So close... and still. This is clearly still in the uncanny valley department at times.
This is early research of course but still the results are interesting. Once again, we're much easier to influence than we'd like.
The copyright problem in all this is becoming more and more obvious...
Very good interview. She really point out the main issues. Quite a lot of the current debate is poisoned by simplistic extrapolations based on sci-fi. This distracts everyone from the very real and present problems.
Looks like a promising way to reduce the training cost of large language models.
And yet another set of open source models. This is really democratizing quickly.
Truly open source models are pouring in. This is showing more transparency and I hope it will lead to better uses even though some of the concerns will stay true.
Excellent opinion piece. Sure, "A.I." is a tool, but who is wielding that tool currently? Whom needs is it designed to fulfill? This is currently very much of a problem. The comparison with McKinsey although surprising is an interesting thought.
Also I appreciate the clarification on the Luddites movement... they were not anti-technology.
Interesting experiment even though it's still early days for this kind of research and we'd need more such evaluations. They found that it produces mostly insecure code. This is not really surprising in the end, this manipulates language but has not execution model. It can be fixed only by coupling to some outside system.
OK, this is a pre-print so to take with a truckload of salt. If further nice results get built up on this it could turn out interesting though. This is a much more intellectually satisfying approach than the current arm race of "let's throw bigger models at the problem". This has the potentially of reducing the computational complexity of those models, this is definitely welcome in term of energy and hardware requirements. Let's wait and see...
This was only a matter of time. It'll be interesting to see how this will unfold. Potentially it could turn into lawsuit cases being built up, it could also mean content producers get a cut down the line... of course could be both. Since FOSS code also ends up in training those models I'm even wondering if that could lead to money going back to the authors. We'll see where that goes.
Definitely this! Major FOSS projects should think twice before giving their street creds to such closed systems. They've been produced with dubious ethics and copyright practices and since they're usable only through APIs the induced vendor lock-in will be strong.
There's the carbon footprint but of course there's also the water consumption... and with increased droughts this will become more and more of a problem.
This is important. We need truly open generator models. This can't be left in the hands of a few with only API access, especially since they lack basic transparency.
I'm still doubtful about it but maybe I'm wrong so a counterpoint to my own opinions. Of course this is a purely productivity standpoint in here which overlooks my main concerns with how this is currently deployed and used.
Good reasons to leave indeed. Better host your projects somewhere else.
Clearly aims to demonstrate the superiority of their specialized hardware for training. That said it's nice to have proper open models available (architecture, training data, weights... it's all in the open).
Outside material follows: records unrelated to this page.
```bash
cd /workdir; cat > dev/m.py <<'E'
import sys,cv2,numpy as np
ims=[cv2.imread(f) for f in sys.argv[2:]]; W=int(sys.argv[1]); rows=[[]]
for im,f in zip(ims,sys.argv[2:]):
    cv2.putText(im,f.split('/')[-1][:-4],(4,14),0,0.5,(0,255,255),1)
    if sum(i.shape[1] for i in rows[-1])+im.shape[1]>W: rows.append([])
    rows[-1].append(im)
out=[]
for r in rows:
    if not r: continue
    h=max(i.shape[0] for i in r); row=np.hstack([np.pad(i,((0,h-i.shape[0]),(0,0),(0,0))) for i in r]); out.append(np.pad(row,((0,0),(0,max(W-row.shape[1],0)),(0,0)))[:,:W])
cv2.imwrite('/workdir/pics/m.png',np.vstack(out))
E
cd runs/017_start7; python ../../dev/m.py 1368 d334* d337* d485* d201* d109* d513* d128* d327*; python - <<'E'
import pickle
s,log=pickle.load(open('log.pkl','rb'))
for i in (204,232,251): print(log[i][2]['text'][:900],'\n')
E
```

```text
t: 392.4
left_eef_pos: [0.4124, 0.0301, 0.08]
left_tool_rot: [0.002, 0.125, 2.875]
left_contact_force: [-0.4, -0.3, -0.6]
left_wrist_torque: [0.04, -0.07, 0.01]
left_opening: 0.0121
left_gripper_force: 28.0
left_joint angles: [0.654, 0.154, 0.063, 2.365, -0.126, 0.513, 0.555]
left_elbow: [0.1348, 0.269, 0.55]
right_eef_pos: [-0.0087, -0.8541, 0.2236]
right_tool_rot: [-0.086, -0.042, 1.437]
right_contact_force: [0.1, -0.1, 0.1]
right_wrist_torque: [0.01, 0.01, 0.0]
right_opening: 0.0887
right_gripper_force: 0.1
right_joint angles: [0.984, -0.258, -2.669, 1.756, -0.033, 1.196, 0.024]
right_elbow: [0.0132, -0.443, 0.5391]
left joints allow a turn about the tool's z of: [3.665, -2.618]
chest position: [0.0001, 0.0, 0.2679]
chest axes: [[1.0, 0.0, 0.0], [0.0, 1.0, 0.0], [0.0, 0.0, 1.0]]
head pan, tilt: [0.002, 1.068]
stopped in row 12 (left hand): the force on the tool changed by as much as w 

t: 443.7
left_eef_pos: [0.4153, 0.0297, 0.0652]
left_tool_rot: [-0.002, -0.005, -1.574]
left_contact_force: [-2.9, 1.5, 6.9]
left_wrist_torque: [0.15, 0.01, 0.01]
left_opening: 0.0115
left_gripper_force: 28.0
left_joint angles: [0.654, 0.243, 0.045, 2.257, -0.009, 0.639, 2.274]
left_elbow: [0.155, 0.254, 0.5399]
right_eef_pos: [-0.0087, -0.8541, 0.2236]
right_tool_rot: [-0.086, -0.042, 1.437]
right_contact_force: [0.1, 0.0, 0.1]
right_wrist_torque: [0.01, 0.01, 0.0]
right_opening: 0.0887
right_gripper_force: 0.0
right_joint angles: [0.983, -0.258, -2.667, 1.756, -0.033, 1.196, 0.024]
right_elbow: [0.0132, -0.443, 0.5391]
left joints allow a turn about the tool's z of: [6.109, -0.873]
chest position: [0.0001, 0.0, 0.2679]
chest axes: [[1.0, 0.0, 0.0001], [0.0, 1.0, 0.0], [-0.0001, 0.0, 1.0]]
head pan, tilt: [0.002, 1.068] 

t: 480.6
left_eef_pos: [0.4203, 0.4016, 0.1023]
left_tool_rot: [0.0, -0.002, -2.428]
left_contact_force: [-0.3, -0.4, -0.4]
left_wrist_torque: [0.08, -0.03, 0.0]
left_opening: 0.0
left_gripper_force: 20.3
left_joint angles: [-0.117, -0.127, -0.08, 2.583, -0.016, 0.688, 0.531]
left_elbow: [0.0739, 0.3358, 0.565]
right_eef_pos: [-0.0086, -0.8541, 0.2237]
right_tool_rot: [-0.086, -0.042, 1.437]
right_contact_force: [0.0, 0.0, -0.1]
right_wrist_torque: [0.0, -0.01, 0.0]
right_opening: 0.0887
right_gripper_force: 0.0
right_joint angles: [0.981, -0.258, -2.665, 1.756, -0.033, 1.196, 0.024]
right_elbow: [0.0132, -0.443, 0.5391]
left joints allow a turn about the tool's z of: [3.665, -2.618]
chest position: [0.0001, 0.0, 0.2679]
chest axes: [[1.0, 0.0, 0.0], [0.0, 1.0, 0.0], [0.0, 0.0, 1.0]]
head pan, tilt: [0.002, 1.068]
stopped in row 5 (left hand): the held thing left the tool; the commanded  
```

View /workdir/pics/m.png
Now, this starts to become interesting. This is a first example of trying to plug symbolic and sub-symbolic approaches together in the wild. This highlights some limitations of this particular (quite a bit rough) approach, we'll see how far that can go before another finer approach is needed.
Training sets are obviously already contaminated... now it'll be a race of hiding such mistake under the carpet with human interventions. That'll be a boon for misinformation. That's what we get for a useless large models arm race.
Now this is a properly balanced piece which looks beyond the hype. Usable yes, if hallucinations don't have a high impact. Can the hallucinations be solved? To be seen, I personally have my doubts with the current architecture... at least banking it all on human feedback is being very naive about the scale of the task.